Tuesday, 6 January 2015

Mexican Lasagne





For want of a better name, we call this meal 'Mexican Lasagne'... Mexican because the ground beef, corn and black beans are basically a taco filling, and lasagne because the meat is layered, with tortillas instead of pasta.

It's easy to make and assemble, hearty and filling and seems to be a hit with everyone who's tried it. It also gave me an excuse to use up the black beans in the freezer, the last pound of ground beef and the last of an open package of tortillas.





Start the meat filling by cooking, in a bit of olive oil:

1/2 medium onion, diced
4 cloves garlic, minced
salt and pepper









When the onions start to soften, add in 1 pound of ground beef.

Cook, breaking the meat up, and seasoning with a bit of salt and pepper.







Now add in the spices, and cook for a minute, stirring to distribute them evenly.

1 heaping teaspoon ground cumin
1 teaspoon dried oregano
1/4 teaspoon dried chipotle chilies
2 tablespoons Mexican chili powder





When the spices are well incorporated, add in:

1/4 cup tomato paste

Cook, stirring to combine for a couple of minutes.
Remove the pan from the heat.






Stir in:

Black beans, I had about 3/4 cup
Frozen corn, I used about 1 cup


Allow the meat mixture to cool to room temperature.






To assemble and bake the lasagne, have a 10" springform pan ready, and pre-heat the oven to 350F.






Grate 2 cups of cheddar cheese



Combine:

1 cup Basic Tomato Sauce
3/4 cup salsa











Mix 1/4 cup of the sauce into the meat mixture, just to moisten it a bit.











Line the bottom of the springform pan with a tortilla.










Spread a thin layer of the tomato sauce over the tortilla.

Spread a layer of the meat mixture over this, just enough to cover the sauce. Some gaps are okay.






Sprinkle a bit of the grated cheddar over the meat.

Continue to layer this way, gently pressing down on the tortilla in each layer, and ending with a meat layer.

I usually get 4 - 5 layers.










Sprinkle the remaining cheese over the top.








I like to place the springform pan onto a baking sheet in case of leakage. Bake for about 45 minutes, or until it is heated through and the top is bubbly and crisping up. Allow the lasagne to rest for about 5 - 10 minutes before removing the side of the pan and cutting it into wedges for serving.





This shows the layers after the ring has been removed from the springform pan



  • I used 10" tortillas, adjust the pan size according to the size of your tortillas.
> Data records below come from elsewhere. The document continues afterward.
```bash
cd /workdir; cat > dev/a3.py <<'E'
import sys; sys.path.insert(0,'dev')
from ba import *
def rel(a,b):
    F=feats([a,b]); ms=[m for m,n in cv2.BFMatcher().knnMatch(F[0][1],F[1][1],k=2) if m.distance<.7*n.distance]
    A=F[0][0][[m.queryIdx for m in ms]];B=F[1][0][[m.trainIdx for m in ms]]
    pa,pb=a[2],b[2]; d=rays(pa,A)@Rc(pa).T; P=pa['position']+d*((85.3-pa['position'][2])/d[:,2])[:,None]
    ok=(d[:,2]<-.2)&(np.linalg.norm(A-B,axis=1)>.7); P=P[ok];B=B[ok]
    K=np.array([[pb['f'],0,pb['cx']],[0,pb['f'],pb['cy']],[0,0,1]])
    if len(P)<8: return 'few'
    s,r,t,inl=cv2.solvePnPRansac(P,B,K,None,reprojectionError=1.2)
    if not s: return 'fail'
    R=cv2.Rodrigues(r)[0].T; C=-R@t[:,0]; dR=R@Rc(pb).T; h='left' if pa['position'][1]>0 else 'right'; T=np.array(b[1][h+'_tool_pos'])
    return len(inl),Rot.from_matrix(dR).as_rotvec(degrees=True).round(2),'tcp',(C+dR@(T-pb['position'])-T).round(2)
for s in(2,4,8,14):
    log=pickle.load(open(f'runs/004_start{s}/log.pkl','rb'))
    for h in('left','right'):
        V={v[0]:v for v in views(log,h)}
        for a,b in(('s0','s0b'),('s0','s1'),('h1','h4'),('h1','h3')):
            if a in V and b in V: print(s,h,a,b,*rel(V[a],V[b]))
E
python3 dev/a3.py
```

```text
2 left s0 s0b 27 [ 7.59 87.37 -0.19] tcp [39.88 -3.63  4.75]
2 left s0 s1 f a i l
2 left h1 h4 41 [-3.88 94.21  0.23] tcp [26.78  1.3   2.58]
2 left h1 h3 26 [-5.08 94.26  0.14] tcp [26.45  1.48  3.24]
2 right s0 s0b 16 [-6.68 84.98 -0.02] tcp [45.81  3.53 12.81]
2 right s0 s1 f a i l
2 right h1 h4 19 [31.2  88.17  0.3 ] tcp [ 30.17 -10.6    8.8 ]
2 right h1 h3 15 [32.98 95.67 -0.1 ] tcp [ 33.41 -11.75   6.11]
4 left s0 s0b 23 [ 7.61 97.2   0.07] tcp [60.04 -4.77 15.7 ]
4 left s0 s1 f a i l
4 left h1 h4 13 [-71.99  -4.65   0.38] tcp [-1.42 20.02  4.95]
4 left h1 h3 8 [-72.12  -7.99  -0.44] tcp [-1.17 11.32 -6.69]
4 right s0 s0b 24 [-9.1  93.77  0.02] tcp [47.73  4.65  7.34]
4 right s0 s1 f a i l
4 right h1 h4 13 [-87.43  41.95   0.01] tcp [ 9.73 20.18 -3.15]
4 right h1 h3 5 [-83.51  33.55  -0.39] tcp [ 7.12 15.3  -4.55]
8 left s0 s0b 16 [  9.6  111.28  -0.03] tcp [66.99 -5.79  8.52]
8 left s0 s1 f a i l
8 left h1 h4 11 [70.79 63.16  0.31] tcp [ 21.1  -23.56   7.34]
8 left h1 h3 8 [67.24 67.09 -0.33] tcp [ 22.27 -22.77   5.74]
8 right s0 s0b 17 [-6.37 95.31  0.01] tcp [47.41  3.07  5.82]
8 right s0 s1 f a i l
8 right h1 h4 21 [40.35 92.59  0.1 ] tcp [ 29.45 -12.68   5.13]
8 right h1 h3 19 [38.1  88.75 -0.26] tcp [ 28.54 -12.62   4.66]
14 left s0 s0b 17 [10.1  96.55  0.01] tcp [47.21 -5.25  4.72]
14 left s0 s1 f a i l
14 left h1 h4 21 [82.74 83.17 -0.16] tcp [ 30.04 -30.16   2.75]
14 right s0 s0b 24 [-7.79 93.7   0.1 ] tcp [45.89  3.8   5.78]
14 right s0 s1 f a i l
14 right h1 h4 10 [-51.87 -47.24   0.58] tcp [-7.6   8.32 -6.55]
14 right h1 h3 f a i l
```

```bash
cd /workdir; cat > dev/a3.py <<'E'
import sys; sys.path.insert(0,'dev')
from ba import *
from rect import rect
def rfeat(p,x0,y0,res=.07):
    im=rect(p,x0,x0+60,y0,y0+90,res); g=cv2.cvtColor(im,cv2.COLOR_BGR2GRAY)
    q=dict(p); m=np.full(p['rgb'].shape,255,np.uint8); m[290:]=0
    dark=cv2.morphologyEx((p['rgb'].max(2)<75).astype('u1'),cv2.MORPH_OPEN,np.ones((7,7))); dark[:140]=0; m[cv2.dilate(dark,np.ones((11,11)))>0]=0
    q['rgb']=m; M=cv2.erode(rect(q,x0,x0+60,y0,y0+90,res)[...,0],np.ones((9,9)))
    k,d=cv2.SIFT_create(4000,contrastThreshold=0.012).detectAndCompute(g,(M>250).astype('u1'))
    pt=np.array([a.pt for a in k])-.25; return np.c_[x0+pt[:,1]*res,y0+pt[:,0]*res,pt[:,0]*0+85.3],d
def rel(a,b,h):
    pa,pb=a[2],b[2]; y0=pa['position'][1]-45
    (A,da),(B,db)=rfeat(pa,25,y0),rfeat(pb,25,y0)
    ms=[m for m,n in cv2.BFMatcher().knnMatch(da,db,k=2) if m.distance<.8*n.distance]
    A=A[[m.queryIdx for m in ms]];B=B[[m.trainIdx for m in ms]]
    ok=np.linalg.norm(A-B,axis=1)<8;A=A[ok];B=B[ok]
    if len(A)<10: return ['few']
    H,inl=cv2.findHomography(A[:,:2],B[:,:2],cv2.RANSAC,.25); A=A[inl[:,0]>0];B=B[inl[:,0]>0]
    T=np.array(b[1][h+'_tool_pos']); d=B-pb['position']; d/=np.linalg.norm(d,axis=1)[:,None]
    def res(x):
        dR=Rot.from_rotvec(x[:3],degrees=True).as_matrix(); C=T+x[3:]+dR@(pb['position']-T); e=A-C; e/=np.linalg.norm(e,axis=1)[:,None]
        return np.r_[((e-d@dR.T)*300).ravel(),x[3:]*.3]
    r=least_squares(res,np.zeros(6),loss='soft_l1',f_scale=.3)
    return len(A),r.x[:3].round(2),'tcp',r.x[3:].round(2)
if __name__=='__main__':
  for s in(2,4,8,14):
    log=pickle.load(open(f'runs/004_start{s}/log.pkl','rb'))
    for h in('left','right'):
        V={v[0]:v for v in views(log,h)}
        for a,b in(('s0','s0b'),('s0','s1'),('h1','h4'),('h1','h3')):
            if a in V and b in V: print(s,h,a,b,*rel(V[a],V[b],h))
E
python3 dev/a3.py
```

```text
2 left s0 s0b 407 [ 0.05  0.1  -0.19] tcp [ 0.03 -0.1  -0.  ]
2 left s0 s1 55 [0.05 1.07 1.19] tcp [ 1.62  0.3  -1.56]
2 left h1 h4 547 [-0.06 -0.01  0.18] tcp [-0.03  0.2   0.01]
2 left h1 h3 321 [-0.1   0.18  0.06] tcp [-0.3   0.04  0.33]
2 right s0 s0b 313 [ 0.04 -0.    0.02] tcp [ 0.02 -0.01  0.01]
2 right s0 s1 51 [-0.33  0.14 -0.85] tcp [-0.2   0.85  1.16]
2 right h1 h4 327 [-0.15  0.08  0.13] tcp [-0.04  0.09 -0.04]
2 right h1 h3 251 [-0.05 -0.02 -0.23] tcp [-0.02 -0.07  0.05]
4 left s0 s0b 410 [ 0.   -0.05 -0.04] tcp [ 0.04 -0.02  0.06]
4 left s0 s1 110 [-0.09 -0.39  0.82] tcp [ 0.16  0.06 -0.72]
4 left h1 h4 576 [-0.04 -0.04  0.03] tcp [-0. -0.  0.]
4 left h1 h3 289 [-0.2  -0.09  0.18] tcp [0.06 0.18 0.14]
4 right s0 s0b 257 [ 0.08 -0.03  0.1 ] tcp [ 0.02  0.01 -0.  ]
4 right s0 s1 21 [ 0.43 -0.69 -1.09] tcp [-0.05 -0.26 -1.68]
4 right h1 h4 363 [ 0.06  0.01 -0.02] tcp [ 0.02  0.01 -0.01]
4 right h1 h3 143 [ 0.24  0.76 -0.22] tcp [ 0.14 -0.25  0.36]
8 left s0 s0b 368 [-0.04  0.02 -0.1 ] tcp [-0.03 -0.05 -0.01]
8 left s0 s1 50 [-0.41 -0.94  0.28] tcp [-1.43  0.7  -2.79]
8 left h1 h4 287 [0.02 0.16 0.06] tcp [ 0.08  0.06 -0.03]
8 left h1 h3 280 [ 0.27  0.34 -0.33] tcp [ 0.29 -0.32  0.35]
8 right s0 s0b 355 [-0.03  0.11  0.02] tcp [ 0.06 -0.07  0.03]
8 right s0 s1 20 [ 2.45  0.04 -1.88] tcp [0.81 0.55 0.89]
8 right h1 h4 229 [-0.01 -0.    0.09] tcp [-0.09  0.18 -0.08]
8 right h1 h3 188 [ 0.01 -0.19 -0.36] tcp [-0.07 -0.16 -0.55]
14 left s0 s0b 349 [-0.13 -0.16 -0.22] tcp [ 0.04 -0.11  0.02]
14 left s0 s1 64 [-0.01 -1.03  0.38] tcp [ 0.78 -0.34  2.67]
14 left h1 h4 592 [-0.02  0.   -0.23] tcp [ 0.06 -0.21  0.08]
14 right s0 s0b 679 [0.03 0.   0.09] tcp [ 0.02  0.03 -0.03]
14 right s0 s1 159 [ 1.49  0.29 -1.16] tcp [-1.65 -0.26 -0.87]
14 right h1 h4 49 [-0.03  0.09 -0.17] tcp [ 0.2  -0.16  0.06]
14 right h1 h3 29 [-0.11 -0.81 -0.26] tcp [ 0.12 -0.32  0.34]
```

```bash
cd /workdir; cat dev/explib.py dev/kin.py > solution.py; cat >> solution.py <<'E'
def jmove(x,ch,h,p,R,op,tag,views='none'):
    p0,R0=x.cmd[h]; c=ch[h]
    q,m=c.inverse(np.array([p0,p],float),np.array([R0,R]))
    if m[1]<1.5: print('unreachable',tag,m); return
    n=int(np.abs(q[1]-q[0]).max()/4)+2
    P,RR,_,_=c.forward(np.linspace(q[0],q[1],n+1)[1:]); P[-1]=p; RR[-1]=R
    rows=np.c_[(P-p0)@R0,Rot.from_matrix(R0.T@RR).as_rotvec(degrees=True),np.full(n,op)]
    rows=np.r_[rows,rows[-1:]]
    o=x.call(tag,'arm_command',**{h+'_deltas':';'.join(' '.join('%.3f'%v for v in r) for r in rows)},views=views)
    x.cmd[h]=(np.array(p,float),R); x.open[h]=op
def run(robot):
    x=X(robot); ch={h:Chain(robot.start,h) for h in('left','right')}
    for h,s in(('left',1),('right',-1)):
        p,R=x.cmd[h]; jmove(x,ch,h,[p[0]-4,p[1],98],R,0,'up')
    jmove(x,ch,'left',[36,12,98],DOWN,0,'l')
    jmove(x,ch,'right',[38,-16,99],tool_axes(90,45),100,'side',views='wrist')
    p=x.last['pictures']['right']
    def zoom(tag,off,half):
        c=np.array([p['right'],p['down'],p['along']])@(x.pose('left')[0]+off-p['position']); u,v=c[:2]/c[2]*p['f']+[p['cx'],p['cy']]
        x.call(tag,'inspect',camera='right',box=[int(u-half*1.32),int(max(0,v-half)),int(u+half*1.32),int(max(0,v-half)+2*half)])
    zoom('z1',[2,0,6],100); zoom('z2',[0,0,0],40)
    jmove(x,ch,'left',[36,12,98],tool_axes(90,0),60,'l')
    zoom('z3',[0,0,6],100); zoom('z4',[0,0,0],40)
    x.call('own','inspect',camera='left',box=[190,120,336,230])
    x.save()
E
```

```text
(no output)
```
This works best in a round dish, but can be made in a square or rectangle...you might need to cut some of the tortillas in order to avoid having layers that are too thick.
  • I have made this using ground turkey instead of beef. You could try ground pork, or use cooked fish or prawns and make a fish taco version. 
  • Omit the meat and add in more beans and vegetables, cooked rice and cheese and make it a vegetarian lasagne.
  • Use as much cheese as you like! 
  • If you have extras such as red pepper (fresh or roasted), cherry tomatoes that can be roasted, soft tomatoes that can be chopped, green onions, other beans, cooked spinach... add these into the filling. That's what this blog is all about...using it up, and creating new flavours in the process.
  • Serve this with diced avocado, fresh tomatoes and green onions.
  • The meat can be used as taco filling, with either hard or soft shells. Roll the filling inside the tortillas, and place in an ovenproof dish, cover with the tomato-salsa sauce, top with cheese and you have enchiladas. It can also be used to stuff and bake peppers or tomatoes. Add in a can or two of chopped tomatoes, and you have a quick chili. Layer tortilla chips with the cooked meat, pickled or fresh jalapenos, olives, tomatoes and cheese and bake until heated through and you have nachos.
  • Adjust the spices according to your taste...I like cumin and tend to use a heavy hand with it. Increase the dried chipotle, or add in canned chipotles with some of the adobo sauce for an extra kick.
  • The lasagne can be made ahead and kept in the fridge, or it can be frozen for another time.
  • Cook extra meat, and freeze the filling as a timesaver for another time.
  • Extra or leftover meat can be used in wraps, on salads or as a pizza topping.